The overall distribution of outlooks and CreditWatch listings, a good lead indicator of credit quality, is slightly worse than at the same point in 2002, states Barbara Ridpath, Standard & Poor’s chief credit officer for Europe. And although the number of rating downgrades has fallen in 2003 compared with 2002, and is likely to decline again in 2004, S&P believes that the economic and business environment in Europe at present provides limited scope for rating upgrades.

“Without any real growth in consumption and investment, we see little reason to expect a dramatic upturn in credit quality among European issuers in 2004,” says Ridpath. “Creditworthiness is certainly deteriorating less rapidly than a year ago thanks to remedial actions taken by issuers, but companies are reaching the limits of what they can do internally without help from the economy.”
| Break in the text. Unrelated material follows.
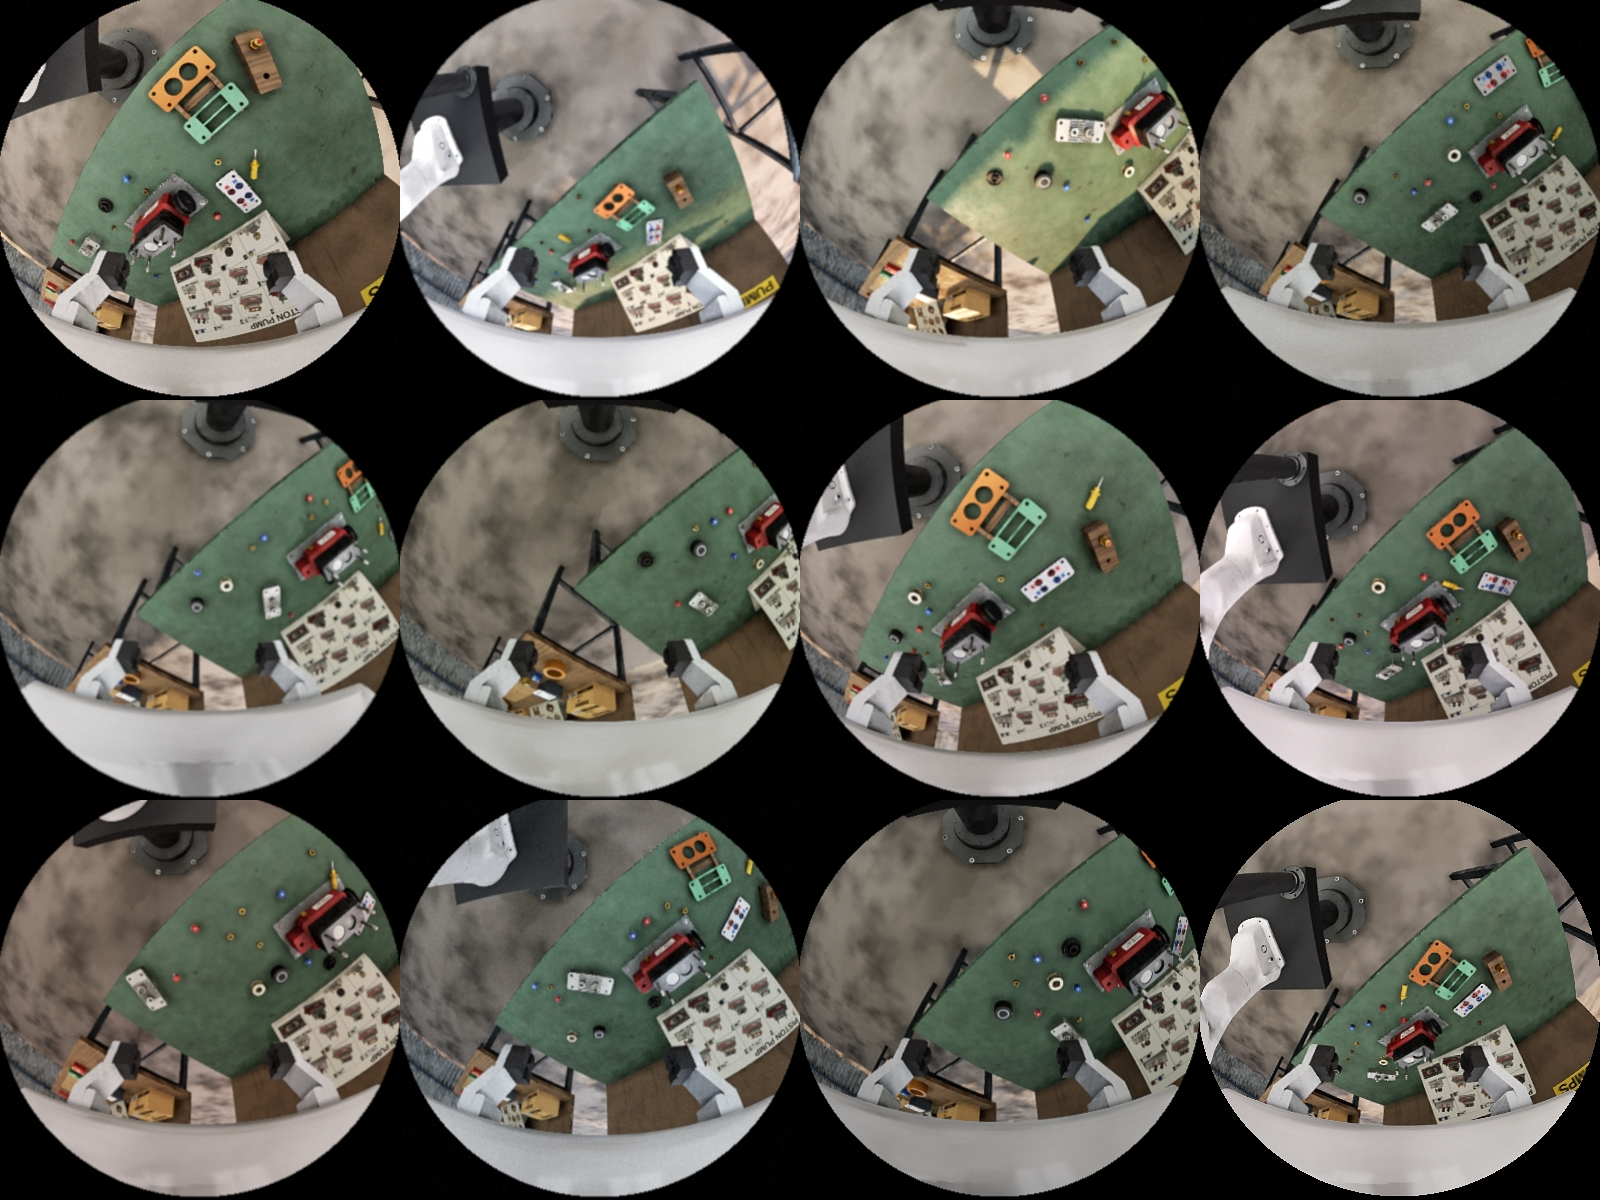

For S&P, the utilities and insurance sectors are most at risk. Utilities have been burdened by debt from acquisitions, volatility of power prices and regulatory pressures. The insurance sector has seen 207 downgrades in the 11 months to November 2003 on account of reduced financial flexibility and challenging earnings outlooks.

The rating agency also views cautiously the sharp increase in high-yield bond issuance in the past year, which has rocketed up by 170% from 2002 to reach $13 billion.

“It remains to be seen whether the increase we have seen in speculative-grade issuance in Europe is a healthy sign of market maturity or the harbinger of the next credit crisis,” says Ridpath.